Saturday, September 27, 2003
S I G H T  &  S O U N D



Amita Malik
Not original but different serials
Amita Malik

AFTER the rivetting news, national and international, of the last two weeks, it is back to the more routine and generally mundane world of serials.

Since everyone has gone to town about two particular serials, Jassi on Sony and Karishma on Sahara, let me take them up first. Although their plots are not exactly original, as any canny TV watcher can tell you, the fact that they are different from the usual run of Indian serials is because their themes are well worked out. Their actresses (I refuse to call them actors) are of high professional standards and not dependent on beauty salons or sari designers for their charecterisation, if one can call it that. Jassi, or Jasmeet Walia in real life, carries off her geometrical and awful fringe, her bad teeth and her gaucherie with full control and obvious enjoyment. Just as Sachin Tendulkar derives his vast following partly because he visibly enjoys his cricket in addition to being a genius at it. So also the badly dressed and clumsy Jassi — let loose incredibly in a fashion house and then in its office where her female colleagues as well as some of the men both make merciless fun of her and exploit her — seems to enjoy her role whether in office or as a typical middle-class daughter of marriageable age at home. She seldom overacts for which the temptation must always be there. Indeed she lives her role, which is what adds to the viewer’s enjoyment as well. Without good acting, the serial would have flopped badly, and the central character, in a difficult non-glamorous role, leads the way in style, cleverly concealing her innate intelligence, which helps her to see through her tormentors and keep her options open.

 

As for Karishma, Karishma Kapoor’s major debut on the small screen has confirmed her stature as an actress of sensitivity and imagination. Her stint with top directors like Shyam Benegal has given her excellent training and experience and brought out her natural talents. In the few episodes I have seen, she has passed through a gamut of emotions, settings and ages, from scrubbing a floor as a shy young girl, to acting the tough matriarch of a difficult and scheming industrial family. While her granny glasses do part of the trick, her make-up fails to to keep pace with her age in her older sequences, which alternate so closely with her younger sequences that it shows. What, not one wrinkle?

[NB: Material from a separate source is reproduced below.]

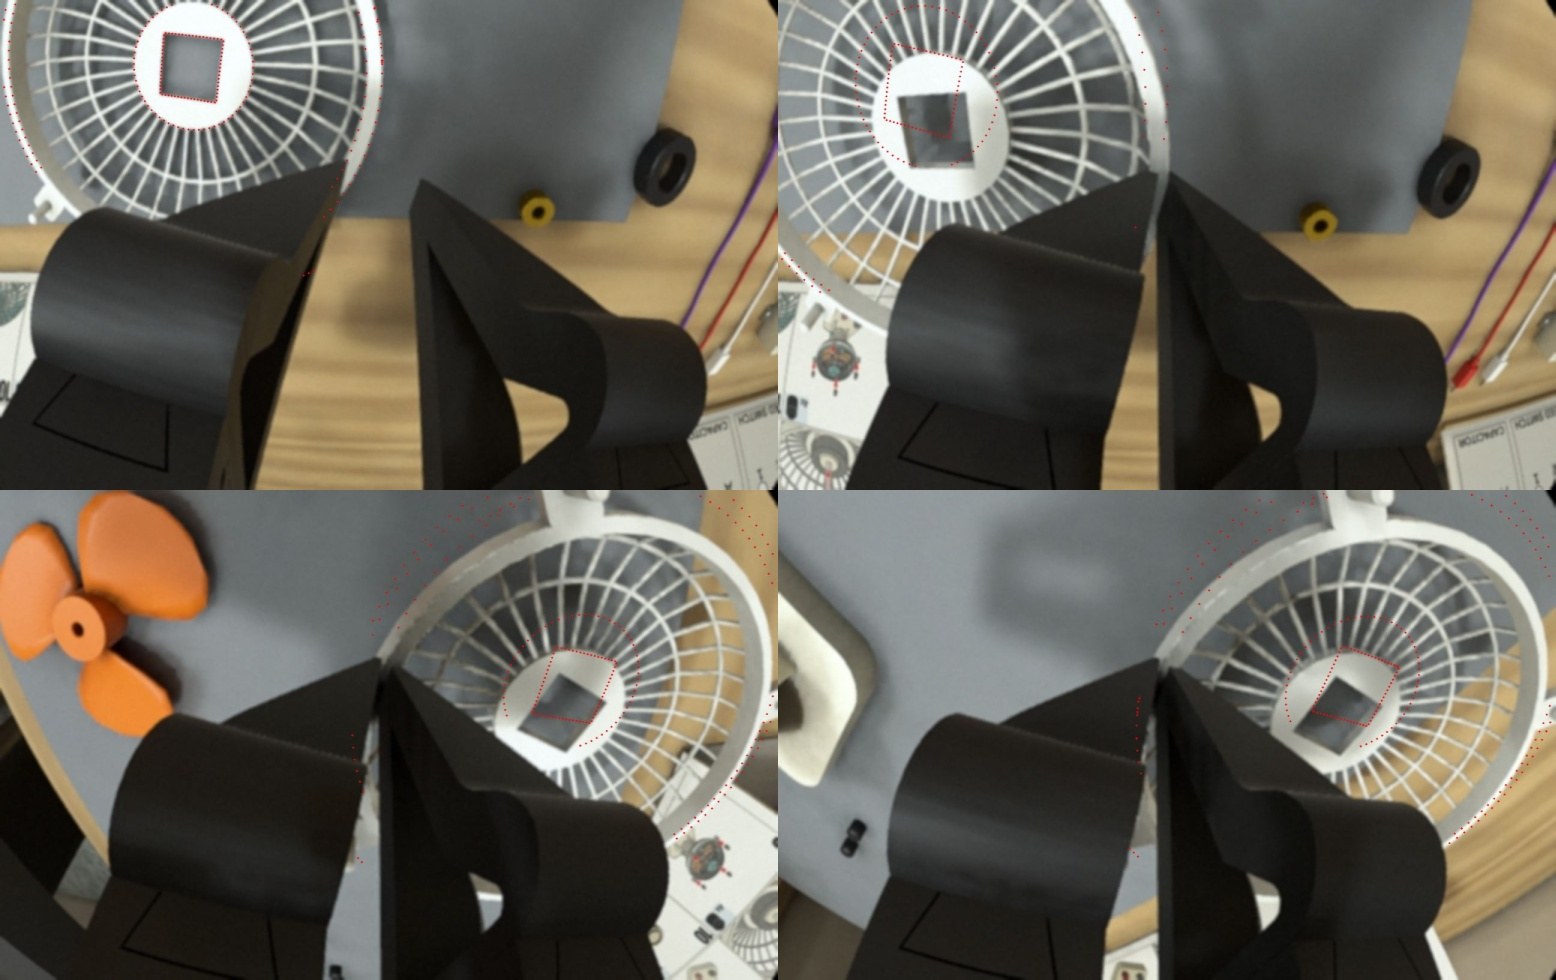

I would, however, like to point out that for the TV columnist to view any serial properly and in its entirety is virtually impossible when they are scheduled at exactly the same time and sometimes not repeated. So if I am wary about passing firm judgements on our fast-proliferating and not always exciting serials, you know why. I would also like to repeat that quite often there are more advertisements than the serial itself and the new ploy of running a serial for four days in a week and then expecting you to catch up after a long interval is another irritant. Also off-putting is the theme music at the beginning of every serial, which is monotonously similar and lacking in musicality. And even a "different" serial like Karishma, has the same thundering sound and music effects which dog all serials. Constant suggestive sound seldom helps a serial, but silence does, which very few directors realise.

Some afterthoughts: One had no idea that specialist anchors have their specialist fans. But soon after NDTV bifurcated into English and Hindi, I started getting queries from viewers of the English channel: "Where has business specialist Chetan Sharma gone? Where has our favourite reporter Sanjay Ahirwal gone?" I had no idea until one caller lamented: "Have they vanished into the Hindi channel for ever?" Anyway, take heart, viewers. Last week I saw Chetan Sharma sometimes in the early-evening English bulletins and caught a very fleeting glance of Sanjay Ahirwal reporting. I am sure NDTV will take note of your preferences. I have often wondered why the Cadbury Quiz for schoolchildren must be shown at midnight. Am I watching a repeat or is it the usual mindless scheduling which dogs time schedules for our young viewers? Also, DD’s Hindi commentators for cricket seem to treat their commentaries like First Lessons in Cricket for moronic viewers and are overloaded with constant advice to Rahul Dravid, Tendulkar, etc. about how exactly they should have played a particular shot. This they alternate with the most obvious factual description of something viewers can clearly see for themselves. Unfortunately or fortunately, the players cannot hear their gratituous armchair advice on the field so only the viewer gets irritated. Lastly, I must make a correction and an apology to Apollo Tyres. The advertisement I liked so much and which I described two columns ago was wrongly attributed to MRF Tyres. It is actually by Apollo Tyres.